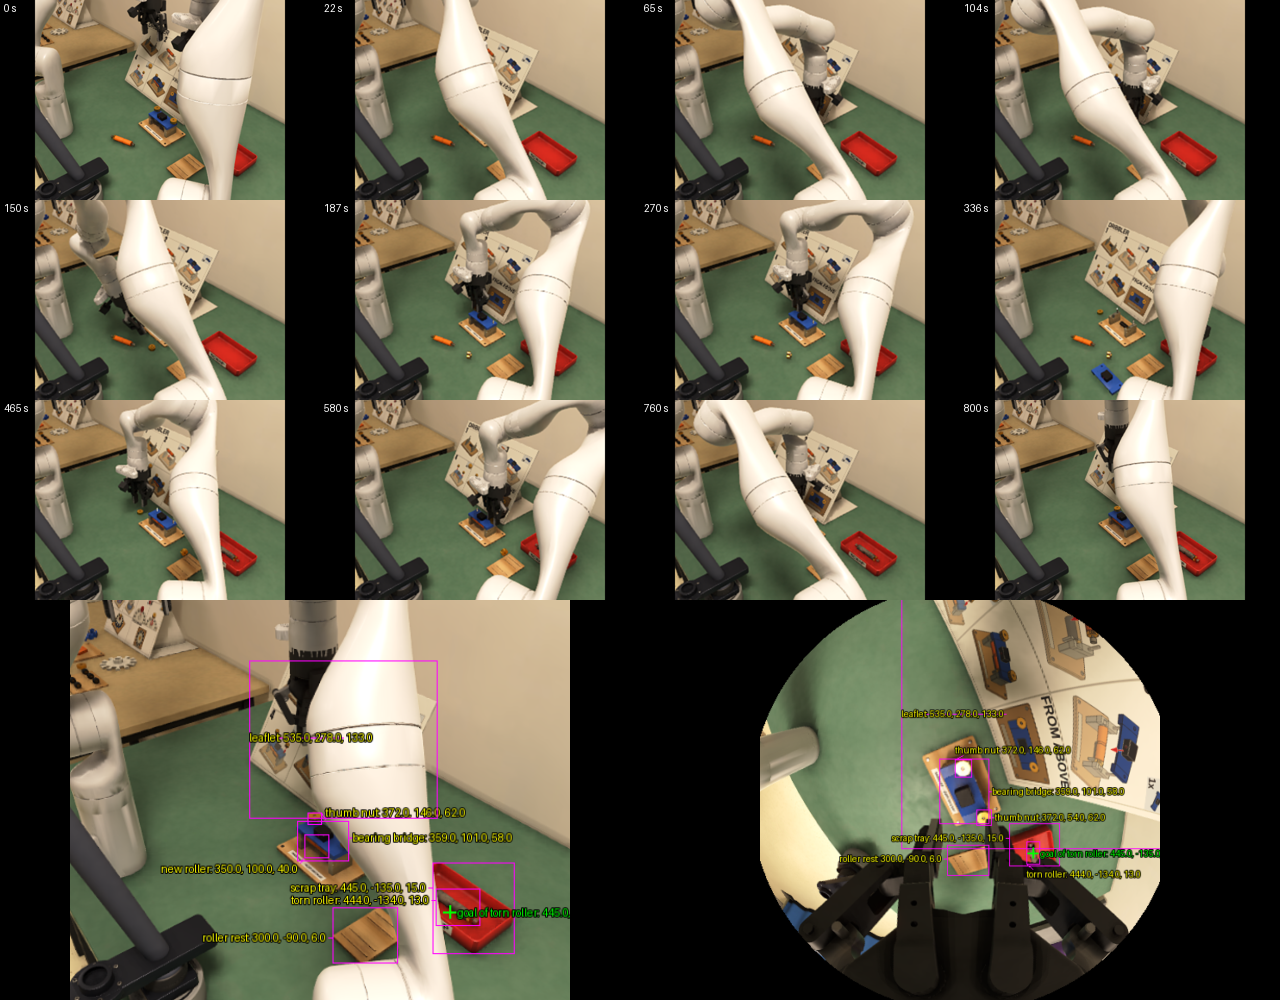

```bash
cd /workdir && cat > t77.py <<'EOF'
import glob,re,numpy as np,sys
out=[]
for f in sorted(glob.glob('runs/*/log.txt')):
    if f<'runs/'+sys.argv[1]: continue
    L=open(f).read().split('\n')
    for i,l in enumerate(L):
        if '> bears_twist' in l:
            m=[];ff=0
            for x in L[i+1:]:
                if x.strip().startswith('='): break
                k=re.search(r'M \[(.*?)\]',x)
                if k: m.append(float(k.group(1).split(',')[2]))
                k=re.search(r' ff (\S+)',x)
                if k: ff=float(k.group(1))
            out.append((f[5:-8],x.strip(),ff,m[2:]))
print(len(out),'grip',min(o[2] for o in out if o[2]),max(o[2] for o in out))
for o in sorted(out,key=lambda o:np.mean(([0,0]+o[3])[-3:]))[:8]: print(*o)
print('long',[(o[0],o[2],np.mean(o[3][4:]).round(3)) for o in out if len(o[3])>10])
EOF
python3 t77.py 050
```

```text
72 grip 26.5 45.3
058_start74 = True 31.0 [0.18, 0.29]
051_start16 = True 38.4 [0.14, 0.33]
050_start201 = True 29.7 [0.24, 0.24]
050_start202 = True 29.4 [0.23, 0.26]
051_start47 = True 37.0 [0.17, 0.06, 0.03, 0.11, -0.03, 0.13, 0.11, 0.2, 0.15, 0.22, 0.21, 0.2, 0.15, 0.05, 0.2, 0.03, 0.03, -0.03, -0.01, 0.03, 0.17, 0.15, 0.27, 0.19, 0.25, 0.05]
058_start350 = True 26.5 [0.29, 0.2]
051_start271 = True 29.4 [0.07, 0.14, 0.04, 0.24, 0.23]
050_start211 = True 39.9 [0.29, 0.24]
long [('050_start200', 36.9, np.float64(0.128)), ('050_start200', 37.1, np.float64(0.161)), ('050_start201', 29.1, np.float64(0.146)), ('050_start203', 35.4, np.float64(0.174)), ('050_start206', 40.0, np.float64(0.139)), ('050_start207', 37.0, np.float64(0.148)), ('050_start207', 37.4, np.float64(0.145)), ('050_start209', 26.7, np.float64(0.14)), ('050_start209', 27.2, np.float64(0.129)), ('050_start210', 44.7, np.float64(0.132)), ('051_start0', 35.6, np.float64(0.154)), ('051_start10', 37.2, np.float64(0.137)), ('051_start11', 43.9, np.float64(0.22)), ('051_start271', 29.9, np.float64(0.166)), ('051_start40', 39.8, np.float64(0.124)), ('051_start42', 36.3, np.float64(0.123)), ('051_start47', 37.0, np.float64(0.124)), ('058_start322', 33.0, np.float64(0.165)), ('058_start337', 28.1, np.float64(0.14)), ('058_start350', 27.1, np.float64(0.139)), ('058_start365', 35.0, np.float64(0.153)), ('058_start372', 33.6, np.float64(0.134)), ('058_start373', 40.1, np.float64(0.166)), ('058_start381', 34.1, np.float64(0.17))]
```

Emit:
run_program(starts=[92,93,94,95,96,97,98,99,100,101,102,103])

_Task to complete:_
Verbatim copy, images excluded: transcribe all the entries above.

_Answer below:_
```bash
cd /workdir && cat > t77.py <<'EOF'
import glob,re,numpy as np,sys
out=[]
for f in sorted(glob.glob('runs/*/log.txt')):
    if f<'runs/'+sys.argv[1]: continue
    L=open(f).read().split('\n')
    for i,l in enumerate(L):
        if '> bears_twist' in l:
            m=[];ff=0
            for x in L[i+1:]:
                if x.strip().startswith('='): break
                k=re.search(r'M \[(.*?)\]',x)
                if k: m.append(float(k.group(1).split(',')[2]))
                k=re.search(r' ff (\S+)',x)
                if k: ff=float(k.group(1))
            out.append((f[5:-8],x.strip(),ff,m[2:]))
print(len(out),'grip',min(o[2] for o in out if o[2]),max(o[2] for o in out))
for o in sorted(out,key=lambda o:np.mean(([0,0]+o[3])[-3:]))[:8]: print(*o)
print('long',[(o[0],o[2],np.mean(o[3][4:]).round(3)) for o in out if len(o[3])>10])
EOF
python3 t77.py 050
```

```text
72 grip 26.5 45.3
058_start74 = True 31.0 [0.18, 0.29]
051_start16 = True 38.4 [0.14, 0.33]
050_start201 = True 29.7 [0.24, 0.24]
050_start202 = True 29.4 [0.23, 0.26]
051_start47 = True 37.0 [0.17, 0.06, 0.03, 0.11, -0.03, 0.13, 0.11, 0.2, 0.15, 0.22, 0.21, 0.2, 0.15, 0.05, 0.2, 0.03, 0.03, -0.03, -0.01, 0.03, 0.17, 0.15, 0.27, 0.19, 0.25, 0.05]
058_start350 = True 26.5 [0.29, 0.2]
051_start271 = True 29.4 [0.07, 0.14, 0.04, 0.24, 0.23]
050_start211 = True 39.9 [0.29, 0.24]
long [('050_start200', 36.9, np.float64(0.128)), ('050_start200', 37.1, np.float64(0.161)), ('050_start201', 29.1, np.float64(0.146)), ('050_start203', 35.4, np.float64(0.174)), ('050_start206', 40.0, np.float64(0.139)), ('050_start207', 37.0, np.float64(0.148)), ('050_start207', 37.4, np.float64(0.145)), ('050_start209', 26.7, np.float64(0.14)), ('050_start209', 27.2, np.float64(0.129)), ('050_start210', 44.7, np.float64(0.132)), ('051_start0', 35.6, np.float64(0.154)), ('051_start10', 37.2, np.float64(0.137)), ('051_start11', 43.9, np.float64(0.22)), ('051_start271', 29.9, np.float64(0.166)), ('051_start40', 39.8, np.float64(0.124)), ('051_start42', 36.3, np.float64(0.123)), ('051_start47', 37.0, np.float64(0.124)), ('058_start322', 33.0, np.float64(0.165)), ('058_start337', 28.1, np.float64(0.14)), ('058_start350', 27.1, np.float64(0.139)), ('058_start365', 35.0, np.float64(0.153)), ('058_start372', 33.6, np.float64(0.134)), ('058_start373', 40.1, np.float64(0.166)), ('058_start381', 34.1, np.float64(0.17))]
```

Emit:
run_program(starts=[92,93,94,95,96,97,98,99,100,101,102,103])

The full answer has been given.